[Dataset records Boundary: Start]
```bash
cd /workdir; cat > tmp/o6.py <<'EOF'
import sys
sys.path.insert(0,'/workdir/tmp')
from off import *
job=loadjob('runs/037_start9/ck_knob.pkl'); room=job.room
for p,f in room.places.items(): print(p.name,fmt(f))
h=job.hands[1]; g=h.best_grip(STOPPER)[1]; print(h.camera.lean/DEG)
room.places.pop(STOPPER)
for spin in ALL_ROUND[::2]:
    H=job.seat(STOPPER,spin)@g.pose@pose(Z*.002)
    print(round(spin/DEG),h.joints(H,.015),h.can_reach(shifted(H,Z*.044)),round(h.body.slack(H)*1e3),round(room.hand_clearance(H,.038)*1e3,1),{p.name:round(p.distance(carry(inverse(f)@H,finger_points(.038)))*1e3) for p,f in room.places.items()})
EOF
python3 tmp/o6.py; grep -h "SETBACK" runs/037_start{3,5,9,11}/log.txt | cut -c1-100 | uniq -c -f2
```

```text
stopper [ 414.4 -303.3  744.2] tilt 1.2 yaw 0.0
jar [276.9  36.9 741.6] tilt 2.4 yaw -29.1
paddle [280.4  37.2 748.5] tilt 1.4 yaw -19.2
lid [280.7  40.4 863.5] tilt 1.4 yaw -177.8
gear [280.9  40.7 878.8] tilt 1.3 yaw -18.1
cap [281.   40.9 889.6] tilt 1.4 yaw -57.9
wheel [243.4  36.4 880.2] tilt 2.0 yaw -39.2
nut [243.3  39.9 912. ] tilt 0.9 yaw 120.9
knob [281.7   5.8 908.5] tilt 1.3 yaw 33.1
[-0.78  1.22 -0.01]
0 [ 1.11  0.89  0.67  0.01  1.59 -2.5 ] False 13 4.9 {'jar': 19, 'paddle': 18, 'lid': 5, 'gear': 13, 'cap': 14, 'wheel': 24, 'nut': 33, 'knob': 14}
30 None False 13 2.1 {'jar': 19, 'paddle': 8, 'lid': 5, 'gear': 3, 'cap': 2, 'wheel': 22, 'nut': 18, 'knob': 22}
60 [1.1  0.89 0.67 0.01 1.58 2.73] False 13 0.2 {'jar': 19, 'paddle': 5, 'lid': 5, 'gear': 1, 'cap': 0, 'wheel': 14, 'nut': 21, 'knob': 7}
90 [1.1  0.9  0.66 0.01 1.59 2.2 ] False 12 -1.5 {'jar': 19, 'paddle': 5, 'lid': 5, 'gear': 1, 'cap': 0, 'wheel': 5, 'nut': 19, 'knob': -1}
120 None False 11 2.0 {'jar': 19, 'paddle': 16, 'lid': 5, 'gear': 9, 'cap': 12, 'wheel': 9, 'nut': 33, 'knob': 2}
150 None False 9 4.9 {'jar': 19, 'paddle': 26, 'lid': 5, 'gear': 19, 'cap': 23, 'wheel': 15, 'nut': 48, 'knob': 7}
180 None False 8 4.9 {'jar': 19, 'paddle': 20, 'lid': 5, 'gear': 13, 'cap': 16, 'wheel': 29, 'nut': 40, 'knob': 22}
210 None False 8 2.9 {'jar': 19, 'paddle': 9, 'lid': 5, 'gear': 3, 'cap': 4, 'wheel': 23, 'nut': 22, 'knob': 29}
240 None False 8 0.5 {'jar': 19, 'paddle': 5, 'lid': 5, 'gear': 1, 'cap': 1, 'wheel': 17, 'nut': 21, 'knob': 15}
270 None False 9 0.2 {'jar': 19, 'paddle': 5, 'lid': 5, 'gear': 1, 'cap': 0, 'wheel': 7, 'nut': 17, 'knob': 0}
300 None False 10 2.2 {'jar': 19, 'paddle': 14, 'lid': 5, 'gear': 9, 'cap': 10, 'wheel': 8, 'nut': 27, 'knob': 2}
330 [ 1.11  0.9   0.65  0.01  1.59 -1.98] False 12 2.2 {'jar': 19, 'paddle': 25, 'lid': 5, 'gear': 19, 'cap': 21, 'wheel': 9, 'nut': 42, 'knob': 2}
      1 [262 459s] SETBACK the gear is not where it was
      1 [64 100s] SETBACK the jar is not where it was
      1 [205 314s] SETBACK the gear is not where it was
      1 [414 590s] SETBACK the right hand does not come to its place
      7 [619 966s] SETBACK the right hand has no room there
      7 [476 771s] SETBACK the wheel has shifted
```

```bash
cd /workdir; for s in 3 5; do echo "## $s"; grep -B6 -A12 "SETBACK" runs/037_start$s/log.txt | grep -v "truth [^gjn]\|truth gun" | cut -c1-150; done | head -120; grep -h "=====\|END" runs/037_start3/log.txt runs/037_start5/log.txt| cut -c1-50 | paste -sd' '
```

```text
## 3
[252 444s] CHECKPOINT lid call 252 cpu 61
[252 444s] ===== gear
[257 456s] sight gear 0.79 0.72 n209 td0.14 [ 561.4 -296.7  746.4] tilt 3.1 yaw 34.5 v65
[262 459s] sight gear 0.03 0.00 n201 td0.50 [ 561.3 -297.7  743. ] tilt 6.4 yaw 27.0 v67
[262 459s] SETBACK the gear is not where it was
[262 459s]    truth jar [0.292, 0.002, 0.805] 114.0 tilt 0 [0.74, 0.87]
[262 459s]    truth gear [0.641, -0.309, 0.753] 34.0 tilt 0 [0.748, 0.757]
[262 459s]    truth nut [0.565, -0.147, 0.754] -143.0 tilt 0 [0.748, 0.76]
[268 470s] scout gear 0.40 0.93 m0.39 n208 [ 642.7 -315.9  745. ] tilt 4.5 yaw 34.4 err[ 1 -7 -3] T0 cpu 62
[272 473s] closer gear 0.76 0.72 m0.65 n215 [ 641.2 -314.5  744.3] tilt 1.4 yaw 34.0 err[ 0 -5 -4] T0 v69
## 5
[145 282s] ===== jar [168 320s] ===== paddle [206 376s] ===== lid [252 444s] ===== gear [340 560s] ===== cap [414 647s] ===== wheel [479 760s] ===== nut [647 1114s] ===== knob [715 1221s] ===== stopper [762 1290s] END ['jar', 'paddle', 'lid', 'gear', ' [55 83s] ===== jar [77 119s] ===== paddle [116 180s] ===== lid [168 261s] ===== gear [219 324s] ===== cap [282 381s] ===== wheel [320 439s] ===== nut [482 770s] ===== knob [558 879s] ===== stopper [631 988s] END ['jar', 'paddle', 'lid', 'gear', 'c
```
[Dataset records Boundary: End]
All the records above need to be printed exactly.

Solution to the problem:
```bash
cd /workdir; cat > tmp/o6.py <<'EOF'
import sys
sys.path.insert(0,'/workdir/tmp')
from off import *
job=loadjob('runs/037_start9/ck_knob.pkl'); room=job.room
for p,f in room.places.items(): print(p.name,fmt(f))
h=job.hands[1]; g=h.best_grip(STOPPER)[1]; print(h.camera.lean/DEG)
room.places.pop(STOPPER)
for spin in ALL_ROUND[::2]:
    H=job.seat(STOPPER,spin)@g.pose@pose(Z*.002)
    print(round(spin/DEG),h.joints(H,.015),h.can_reach(shifted(H,Z*.044)),round(h.body.slack(H)*1e3),round(room.hand_clearance(H,.038)*1e3,1),{p.name:round(p.distance(carry(inverse(f)@H,finger_points(.038)))*1e3) for p,f in room.places.items()})
EOF
python3 tmp/o6.py; grep -h "SETBACK" runs/037_start{3,5,9,11}/log.txt | cut -c1-100 | uniq -c -f2
```

```text
stopper [ 414.4 -303.3  744.2] tilt 1.2 yaw 0.0
jar [276.9  36.9 741.6] tilt 2.4 yaw -29.1
paddle [280.4  37.2 748.5] tilt 1.4 yaw -19.2
lid [280.7  40.4 863.5] tilt 1.4 yaw -177.8
gear [280.9  40.7 878.8] tilt 1.3 yaw -18.1
cap [281.   40.9 889.6] tilt 1.4 yaw -57.9
wheel [243.4  36.4 880.2] tilt 2.0 yaw -39.2
nut [243.3  39.9 912. ] tilt 0.9 yaw 120.9
knob [281.7   5.8 908.5] tilt 1.3 yaw 33.1
[-0.78  1.22 -0.01]
0 [ 1.11  0.89  0.67  0.01  1.59 -2.5 ] False 13 4.9 {'jar': 19, 'paddle': 18, 'lid': 5, 'gear': 13, 'cap': 14, 'wheel': 24, 'nut': 33, 'knob': 14}
30 None False 13 2.1 {'jar': 19, 'paddle': 8, 'lid': 5, 'gear': 3, 'cap': 2, 'wheel': 22, 'nut': 18, 'knob': 22}
60 [1.1  0.89 0.67 0.01 1.58 2.73] False 13 0.2 {'jar': 19, 'paddle': 5, 'lid': 5, 'gear': 1, 'cap': 0, 'wheel': 14, 'nut': 21, 'knob': 7}
90 [1.1  0.9  0.66 0.01 1.59 2.2 ] False 12 -1.5 {'jar': 19, 'paddle': 5, 'lid': 5, 'gear': 1, 'cap': 0, 'wheel': 5, 'nut': 19, 'knob': -1}
120 None False 11 2.0 {'jar': 19, 'paddle': 16, 'lid': 5, 'gear': 9, 'cap': 12, 'wheel': 9, 'nut': 33, 'knob': 2}
150 None False 9 4.9 {'jar': 19, 'paddle': 26, 'lid': 5, 'gear': 19, 'cap': 23, 'wheel': 15, 'nut': 48, 'knob': 7}
180 None False 8 4.9 {'jar': 19, 'paddle': 20, 'lid': 5, 'gear': 13, 'cap': 16, 'wheel': 29, 'nut': 40, 'knob': 22}
210 None False 8 2.9 {'jar': 19, 'paddle': 9, 'lid': 5, 'gear': 3, 'cap': 4, 'wheel': 23, 'nut': 22, 'knob': 29}
240 None False 8 0.5 {'jar': 19, 'paddle': 5, 'lid': 5, 'gear': 1, 'cap': 1, 'wheel': 17, 'nut': 21, 'knob': 15}
270 None False 9 0.2 {'jar': 19, 'paddle': 5, 'lid': 5, 'gear': 1, 'cap': 0, 'wheel': 7, 'nut': 17, 'knob': 0}
300 None False 10 2.2 {'jar': 19, 'paddle': 14, 'lid': 5, 'gear': 9, 'cap': 10, 'wheel': 8, 'nut': 27, 'knob': 2}
330 [ 1.11  0.9   0.65  0.01  1.59 -1.98] False 12 2.2 {'jar': 19, 'paddle': 25, 'lid': 5, 'gear': 19, 'cap': 21, 'wheel': 9, 'nut': 42, 'knob': 2}
      1 [262 459s] SETBACK the gear is not where it was
      1 [64 100s] SETBACK the jar is not where it was
      1 [205 314s] SETBACK the gear is not where it was
      1 [414 590s] SETBACK the right hand does not come to its place
      7 [619 966s] SETBACK the right hand has no room there
      7 [476 771s] SETBACK the wheel has shifted
```

```bash
cd /workdir; for s in 3 5; do echo "## $s"; grep -B6 -A12 "SETBACK" runs/037_start$s/log.txt | grep -v "truth [^gjn]\|truth gun" | cut -c1-150; done | head -120; grep -h "=====\|END" runs/037_start3/log.txt runs/037_start5/log.txt| cut -c1-50 | paste -sd' '
```

```text
## 3
[252 444s] CHECKPOINT lid call 252 cpu 61
[252 444s] ===== gear
[257 456s] sight gear 0.79 0.72 n209 td0.14 [ 561.4 -296.7  746.4] tilt 3.1 yaw 34.5 v65
[262 459s] sight gear 0.03 0.00 n201 td0.50 [ 561.3 -297.7  743. ] tilt 6.4 yaw 27.0 v67
[262 459s] SETBACK the gear is not where it was
[262 459s]    truth jar [0.292, 0.002, 0.805] 114.0 tilt 0 [0.74, 0.87]
[262 459s]    truth gear [0.641, -0.309, 0.753] 34.0 tilt 0 [0.748, 0.757]
[262 459s]    truth nut [0.565, -0.147, 0.754] -143.0 tilt 0 [0.748, 0.76]
[268 470s] scout gear 0.40 0.93 m0.39 n208 [ 642.7 -315.9  745. ] tilt 4.5 yaw 34.4 err[ 1 -7 -3] T0 cpu 62
[272 473s] closer gear 0.76 0.72 m0.65 n215 [ 641.2 -314.5  744.3] tilt 1.4 yaw 34.0 err[ 0 -5 -4] T0 v69
## 5
[145 282s] ===== jar [168 320s] ===== paddle [206 376s] ===== lid [252 444s] ===== gear [340 560s] ===== cap [414 647s] ===== wheel [479 760s] ===== nut [647 1114s] ===== knob [715 1221s] ===== stopper [762 1290s] END ['jar', 'paddle', 'lid', 'gear', ' [55 83s] ===== jar [77 119s] ===== paddle [116 180s] ===== lid [168 261s] ===== gear [219 324s] ===== cap [282 381s] ===== wheel [320 439s] ===== nut [482 770s] ===== knob [558 879s] ===== stopper [631 988s] END ['jar', 'paddle', 'lid', 'gear', 'c
```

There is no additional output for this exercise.